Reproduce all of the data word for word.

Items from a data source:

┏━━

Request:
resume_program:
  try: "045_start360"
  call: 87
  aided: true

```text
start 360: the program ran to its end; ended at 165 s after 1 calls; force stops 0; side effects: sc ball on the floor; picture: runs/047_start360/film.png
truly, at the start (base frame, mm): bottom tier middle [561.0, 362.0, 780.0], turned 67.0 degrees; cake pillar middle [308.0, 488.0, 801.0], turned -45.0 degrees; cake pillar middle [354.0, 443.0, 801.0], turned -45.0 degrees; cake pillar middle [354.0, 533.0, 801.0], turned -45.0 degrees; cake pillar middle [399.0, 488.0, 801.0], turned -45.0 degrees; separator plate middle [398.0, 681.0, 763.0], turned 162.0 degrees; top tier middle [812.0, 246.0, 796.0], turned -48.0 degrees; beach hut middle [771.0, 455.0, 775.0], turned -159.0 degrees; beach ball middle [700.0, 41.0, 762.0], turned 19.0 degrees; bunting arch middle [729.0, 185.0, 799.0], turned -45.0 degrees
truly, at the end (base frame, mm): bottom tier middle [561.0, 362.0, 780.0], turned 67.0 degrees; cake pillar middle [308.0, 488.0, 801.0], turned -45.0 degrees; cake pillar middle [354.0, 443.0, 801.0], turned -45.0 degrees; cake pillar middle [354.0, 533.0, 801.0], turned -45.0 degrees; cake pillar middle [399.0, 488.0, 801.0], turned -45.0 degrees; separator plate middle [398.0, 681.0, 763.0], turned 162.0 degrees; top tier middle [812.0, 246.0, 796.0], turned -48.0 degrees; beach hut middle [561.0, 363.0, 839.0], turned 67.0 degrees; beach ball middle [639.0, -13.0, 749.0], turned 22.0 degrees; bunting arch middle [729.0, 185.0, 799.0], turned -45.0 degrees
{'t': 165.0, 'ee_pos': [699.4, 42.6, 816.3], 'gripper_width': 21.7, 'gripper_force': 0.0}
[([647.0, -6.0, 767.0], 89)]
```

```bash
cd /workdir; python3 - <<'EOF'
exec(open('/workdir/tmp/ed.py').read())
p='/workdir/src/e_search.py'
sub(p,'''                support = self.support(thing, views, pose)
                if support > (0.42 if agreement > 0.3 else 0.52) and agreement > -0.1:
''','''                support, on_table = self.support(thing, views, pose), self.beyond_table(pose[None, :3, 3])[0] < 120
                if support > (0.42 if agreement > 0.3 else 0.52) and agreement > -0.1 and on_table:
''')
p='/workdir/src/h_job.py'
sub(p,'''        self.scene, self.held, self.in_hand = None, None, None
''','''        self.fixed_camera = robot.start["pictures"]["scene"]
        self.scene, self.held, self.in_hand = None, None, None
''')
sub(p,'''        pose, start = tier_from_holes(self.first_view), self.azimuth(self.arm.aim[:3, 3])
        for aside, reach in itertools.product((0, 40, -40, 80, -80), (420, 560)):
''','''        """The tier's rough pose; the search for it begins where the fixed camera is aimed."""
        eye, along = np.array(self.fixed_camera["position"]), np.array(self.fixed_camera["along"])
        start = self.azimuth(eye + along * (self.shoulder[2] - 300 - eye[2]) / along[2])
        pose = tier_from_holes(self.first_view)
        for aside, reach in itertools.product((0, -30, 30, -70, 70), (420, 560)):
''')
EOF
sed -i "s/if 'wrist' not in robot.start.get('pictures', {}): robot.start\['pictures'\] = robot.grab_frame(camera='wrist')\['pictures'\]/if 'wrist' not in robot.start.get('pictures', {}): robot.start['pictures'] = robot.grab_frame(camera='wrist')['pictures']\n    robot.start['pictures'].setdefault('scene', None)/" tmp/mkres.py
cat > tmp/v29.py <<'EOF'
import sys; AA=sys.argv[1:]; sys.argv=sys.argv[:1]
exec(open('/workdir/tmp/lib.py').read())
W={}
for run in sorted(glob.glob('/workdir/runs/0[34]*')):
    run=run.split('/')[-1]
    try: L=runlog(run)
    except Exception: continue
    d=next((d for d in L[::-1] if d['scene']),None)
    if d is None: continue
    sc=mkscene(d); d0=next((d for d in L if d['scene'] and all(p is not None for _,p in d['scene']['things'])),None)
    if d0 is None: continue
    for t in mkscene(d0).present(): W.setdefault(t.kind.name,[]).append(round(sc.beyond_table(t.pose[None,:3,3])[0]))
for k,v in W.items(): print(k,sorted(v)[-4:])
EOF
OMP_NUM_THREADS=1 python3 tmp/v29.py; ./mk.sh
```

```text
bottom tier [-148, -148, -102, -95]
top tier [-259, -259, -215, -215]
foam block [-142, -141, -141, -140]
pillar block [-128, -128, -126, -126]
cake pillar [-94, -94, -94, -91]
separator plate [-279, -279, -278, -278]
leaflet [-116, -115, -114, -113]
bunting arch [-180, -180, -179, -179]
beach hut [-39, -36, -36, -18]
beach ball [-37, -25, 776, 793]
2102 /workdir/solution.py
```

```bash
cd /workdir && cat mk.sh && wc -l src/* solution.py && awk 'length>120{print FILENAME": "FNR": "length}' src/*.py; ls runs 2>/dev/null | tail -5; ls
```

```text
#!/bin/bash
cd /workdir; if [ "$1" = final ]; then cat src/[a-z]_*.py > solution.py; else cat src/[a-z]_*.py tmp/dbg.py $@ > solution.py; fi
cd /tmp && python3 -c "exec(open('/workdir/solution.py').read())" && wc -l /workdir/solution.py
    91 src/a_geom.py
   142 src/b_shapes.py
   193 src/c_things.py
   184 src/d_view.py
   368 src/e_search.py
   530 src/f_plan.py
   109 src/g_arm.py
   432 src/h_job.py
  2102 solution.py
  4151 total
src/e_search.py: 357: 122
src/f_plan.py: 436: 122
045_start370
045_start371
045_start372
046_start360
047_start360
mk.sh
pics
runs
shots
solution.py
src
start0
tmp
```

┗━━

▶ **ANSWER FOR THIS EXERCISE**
Request:
resume_program:
  try: "045_start360"
  call: 87
  aided: true

```text
start 360: the program ran to its end; ended at 165 s after 1 calls; force stops 0; side effects: sc ball on the floor; picture: runs/047_start360/film.png
truly, at the start (base frame, mm): bottom tier middle [561.0, 362.0, 780.0], turned 67.0 degrees; cake pillar middle [308.0, 488.0, 801.0], turned -45.0 degrees; cake pillar middle [354.0, 443.0, 801.0], turned -45.0 degrees; cake pillar middle [354.0, 533.0, 801.0], turned -45.0 degrees; cake pillar middle [399.0, 488.0, 801.0], turned -45.0 degrees; separator plate middle [398.0, 681.0, 763.0], turned 162.0 degrees; top tier middle [812.0, 246.0, 796.0], turned -48.0 degrees; beach hut middle [771.0, 455.0, 775.0], turned -159.0 degrees; beach ball middle [700.0, 41.0, 762.0], turned 19.0 degrees; bunting arch middle [729.0, 185.0, 799.0], turned -45.0 degrees
truly, at the end (base frame, mm): bottom tier middle [561.0, 362.0, 780.0], turned 67.0 degrees; cake pillar middle [308.0, 488.0, 801.0], turned -45.0 degrees; cake pillar middle [354.0, 443.0, 801.0], turned -45.0 degrees; cake pillar middle [354.0, 533.0, 801.0], turned -45.0 degrees; cake pillar middle [399.0, 488.0, 801.0], turned -45.0 degrees; separator plate middle [398.0, 681.0, 763.0], turned 162.0 degrees; top tier middle [812.0, 246.0, 796.0], turned -48.0 degrees; beach hut middle [561.0, 363.0, 839.0], turned 67.0 degrees; beach ball middle [639.0, -13.0, 749.0], turned 22.0 degrees; bunting arch middle [729.0, 185.0, 799.0], turned -45.0 degrees
{'t': 165.0, 'ee_pos': [699.4, 42.6, 816.3], 'gripper_width': 21.7, 'gripper_force': 0.0}
[([647.0, -6.0, 767.0], 89)]
```

```bash
cd /workdir; python3 - <<'EOF'
exec(open('/workdir/tmp/ed.py').read())
p='/workdir/src/e_search.py'
sub(p,'''                support = self.support(thing, views, pose)
                if support > (0.42 if agreement > 0.3 else 0.52) and agreement > -0.1:
''','''                support, on_table = self.support(thing, views, pose), self.beyond_table(pose[None, :3, 3])[0] < 120
                if support > (0.42 if agreement > 0.3 else 0.52) and agreement > -0.1 and on_table:
''')
p='/workdir/src/h_job.py'
sub(p,'''        self.scene, self.held, self.in_hand = None, None, None
''','''        self.fixed_camera = robot.start["pictures"]["scene"]
        self.scene, self.held, self.in_hand = None, None, None
''')
sub(p,'''        pose, start = tier_from_holes(self.first_view), self.azimuth(self.arm.aim[:3, 3])
        for aside, reach in itertools.product((0, 40, -40, 80, -80), (420, 560)):
''','''        """The tier's rough pose; the search for it begins where the fixed camera is aimed."""
        eye, along = np.array(self.fixed_camera["position"]), np.array(self.fixed_camera["along"])
        start = self.azimuth(eye + along * (self.shoulder[2] - 300 - eye[2]) / along[2])
        pose = tier_from_holes(self.first_view)
        for aside, reach in itertools.product((0, -30, 30, -70, 70), (420, 560)):
''')
EOF
sed -i "s/if 'wrist' not in robot.start.get('pictures', {}): robot.start\['pictures'\] = robot.grab_frame(camera='wrist')\['pictures'\]/if 'wrist' not in robot.start.get('pictures', {}): robot.start['pictures'] = robot.grab_frame(camera='wrist')['pictures']\n    robot.start['pictures'].setdefault('scene', None)/" tmp/mkres.py
cat > tmp/v29.py <<'EOF'
import sys; AA=sys.argv[1:]; sys.argv=sys.argv[:1]
exec(open('/workdir/tmp/lib.py').read())
W={}
for run in sorted(glob.glob('/workdir/runs/0[34]*')):
    run=run.split('/')[-1]
    try: L=runlog(run)
    except Exception: continue
    d=next((d for d in L[::-1] if d['scene']),None)
    if d is None: continue
    sc=mkscene(d); d0=next((d for d in L if d['scene'] and all(p is not None for _,p in d['scene']['things'])),None)
    if d0 is None: continue
    for t in mkscene(d0).present(): W.setdefault(t.kind.name,[]).append(round(sc.beyond_table(t.pose[None,:3,3])[0]))
for k,v in W.items(): print(k,sorted(v)[-4:])
EOF
OMP_NUM_THREADS=1 python3 tmp/v29.py; ./mk.sh
```

```text
bottom tier [-148, -148, -102, -95]
top tier [-259, -259, -215, -215]
foam block [-142, -141, -141, -140]
pillar block [-128, -128, -126, -126]
cake pillar [-94, -94, -94, -91]
separator plate [-279, -279, -278, -278]
leaflet [-116, -115, -114, -113]
bunting arch [-180, -180, -179, -179]
beach hut [-39, -36, -36, -18]
beach ball [-37, -25, 776, 793]
2102 /workdir/solution.py
```

```bash
cd /workdir && cat mk.sh && wc -l src/* solution.py && awk 'length>120{print FILENAME": "FNR": "length}' src/*.py; ls runs 2>/dev/null | tail -5; ls
```

```text
#!/bin/bash
cd /workdir; if [ "$1" = final ]; then cat src/[a-z]_*.py > solution.py; else cat src/[a-z]_*.py tmp/dbg.py $@ > solution.py; fi
cd /tmp && python3 -c "exec(open('/workdir/solution.py').read())" && wc -l /workdir/solution.py
    91 src/a_geom.py
   142 src/b_shapes.py
   193 src/c_things.py
   184 src/d_view.py
   368 src/e_search.py
   530 src/f_plan.py
   109 src/g_arm.py
   432 src/h_job.py
  2102 solution.py
  4151 total
src/e_search.py: 357: 122
src/f_plan.py: 436: 122
045_start370
045_start371
045_start372
046_start360
047_start360
mk.sh
pics
runs
shots
solution.py
src
start0
tmp
```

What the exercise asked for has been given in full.